The Zhitong Finance App learned that the head of the Japan Automobile Industry Union said he is worried that if the central bank raises the benchmark interest rate on Friday as the market generally expects, this move may affect the company's ability to raise wages in the next fiscal year. Akihiro Kaneko, chairman of the Japan Federation of Automobile Trade Unions, said in an interview on Tuesday: “If the Bank of Japan's decision causes the yen to rise sharply after Friday, it may affect business confidence.” He added: “Drastic exchange rate fluctuations will make it more difficult for exporters to implement wage increases because profits are expected to disappear.” At the same time, he pointed out that if changes are moderate, enterprises should be able to adapt.
Kaneko made this statement at a time when the Bank of Japan's Monetary Policy Committee is preparing to meet, and the market is closely monitoring wage developments in the automobile industry. The Bank of Japan is expected to raise the policy interest rate to 0.75% at the end of Friday's meeting, the highest level in 30 years.
Bank of Japan Governor Kazuo Ueda said after the October meeting that he is watching the “initial momentum” of next year's salary negotiations, and industries affected by tariffs are the focus of special attention. A report released by the Bank of Japan on Monday showed that further progress has been made on the payroll front, but Kaneko said the authorities should wait for more convincing signs.

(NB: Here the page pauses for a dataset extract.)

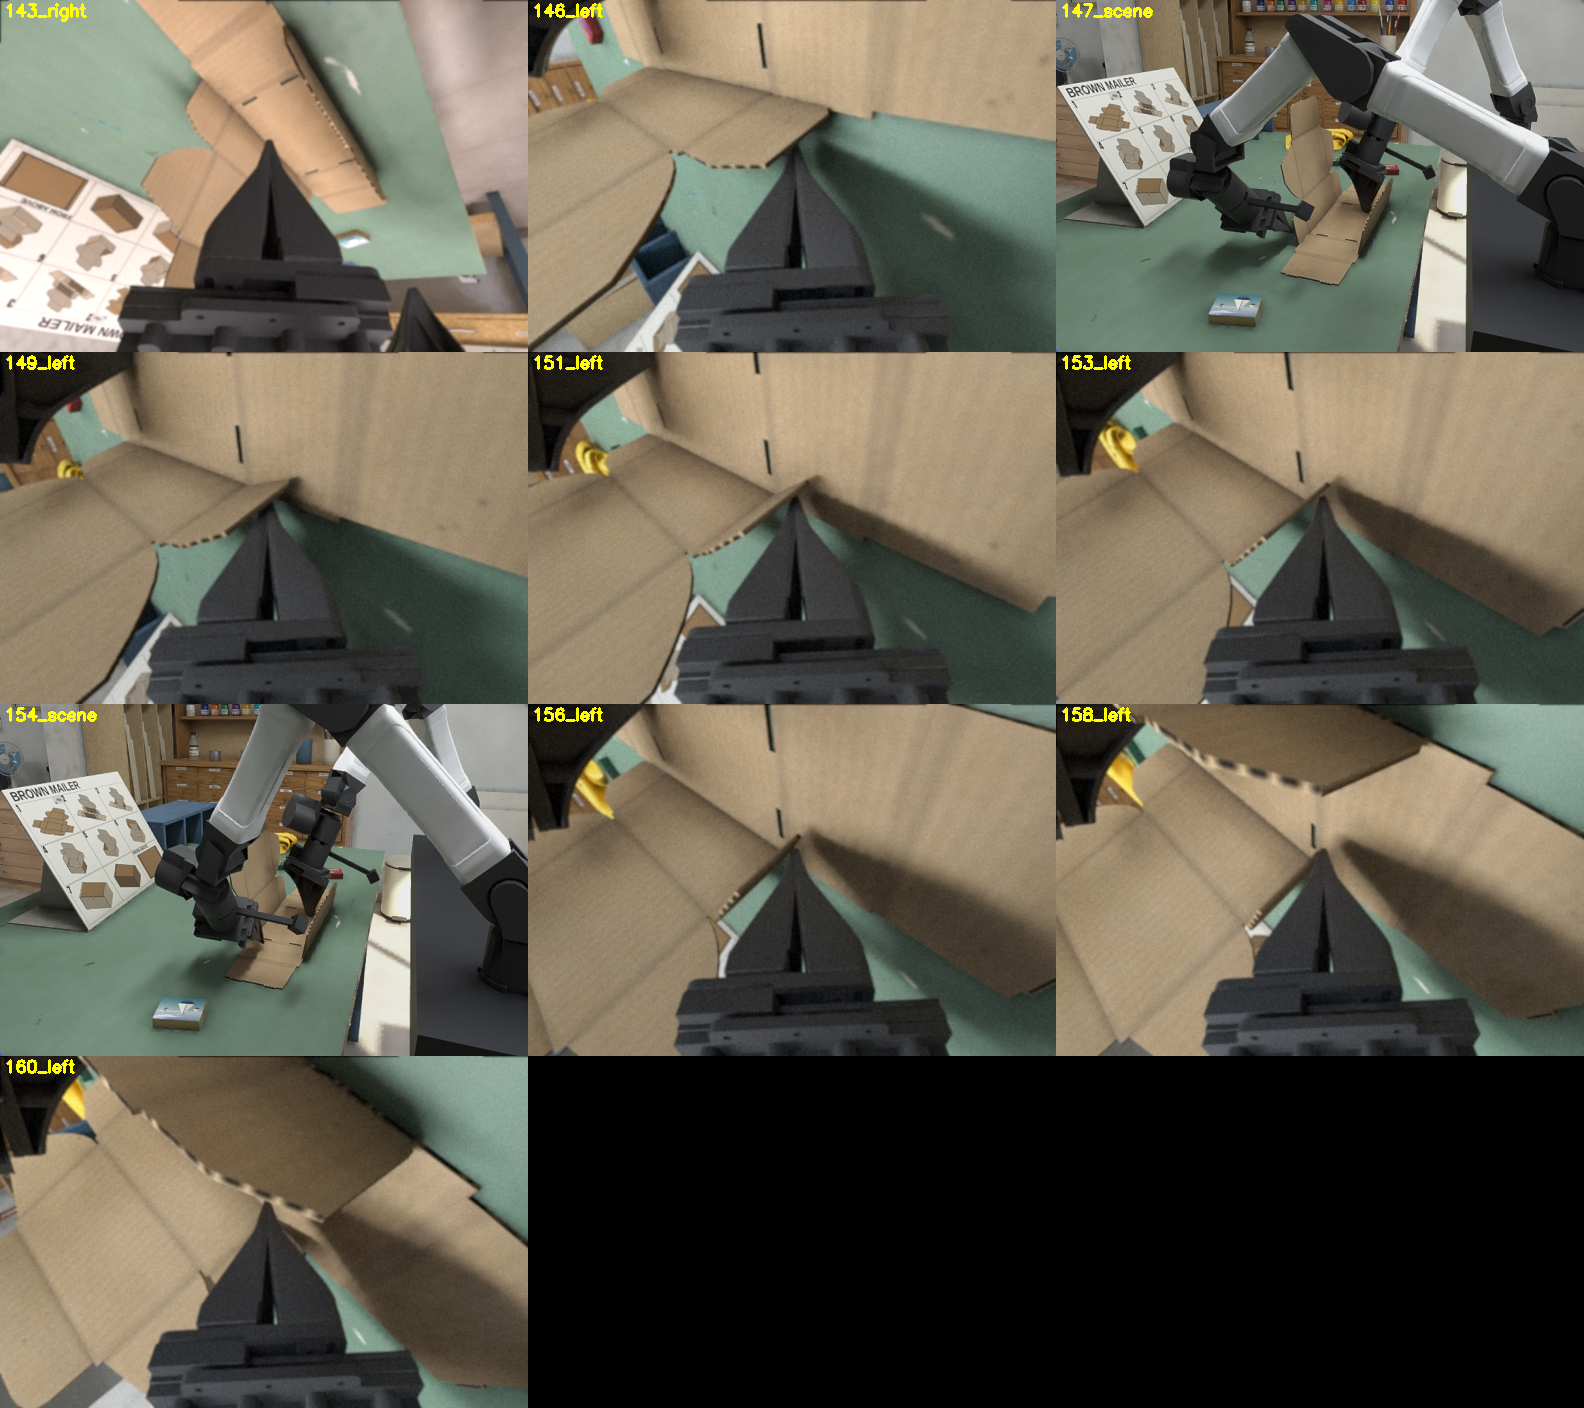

“If the Bank of Japan is looking for 'initial moment', that could mean waiting until February or March next year,” Kaneko said. The company may even change its mind after a month depending on the situation at the time.” In the automotive industry, major companies usually announce their remuneration agreements in mid-March after a request from a trade union in mid-February.
After experiencing the generally anticipated rate hikes this week, most economists expect the Bank of Japan to tighten policy at a pace of about once every six months. The median forecast shows an end interest rate of 1.25% for the current cycle. Kaneko said that if the inflation rate remains around 2% and exchange rate fluctuations are moderate, a gradual increase to around 1% will be in line with sustainable growth.
Kaneko's trade union last week announced a draft policy for wage negotiations that will culminate in March, stating that it will seek a minimum monthly basic wage increase of 12,000 yen ($77.50). By using this figure as a minimum standard rather than a reference point, the union's stance is slightly stronger than last year. Last year, the union secured 9,520 yen or 3.58% pay increase, the highest level since 1996.
Like other trade unions, Kaneko's organization will also focus on narrowing the wage gap between large and small companies in the upcoming salary negotiations. According to trade union statistics released in September, in the last round of negotiations, the average wage of employees in companies with fewer than 300 employees increased by 8,688 yen, far lower than the 12,831 yen won by large companies with 3,000 or more employees.
The new wage targets suggest that workers intend to keep up the pressure on their employers despite increasing negative factors, including higher US tariffs. According to the Bank of Japan's corporate commodity price index report, Japanese automakers cut the price of cars sold in North America by nearly 20% earlier this year to maintain competitiveness due to tariffs driving up costs. According to the company's financial report, the total impact of tariffs on the seven major automobile manufacturers is expected to reach 2.5 trillion yen in the fiscal year ending March next year.
Kaneko said the impact of higher US tariffs may be partially offset by stronger domestic demand. Prime Minister Takaichi Sanae plans to abolish the gasoline tax, which will help support domestic automobile demand and may stabilize the profit base of automobile manufacturers.
Kaneko generally supports Takaichi Sanae's growth strategy. Last month, the government launched the largest economic package since pandemic restrictions were eased, including measures to promote wage growth of about 980 billion yen (mainly for small and medium-sized enterprises) and various measures to stimulate growth.
However, Kaneko, who once led the Toyota Motor Corporation trade union, warned that excluding large companies from preferential tax policies for salaried companies prior to key salary negotiations could affect business sentiment. He also urged the government to step up measures to increase productivity, including supporting digital investments, to help maintain the country's global competitiveness.
As wage negotiations are about to officially begin at the beginning of the new year, the union chairman's words have become more powerful. “This is the fourth year since we first stepped up our action, and there is a risk that it may become routine rather than targeted,” Kaneko said. In this sense, we hope to build on the momentum by emphasizing the need for salary increases both internally and externally.”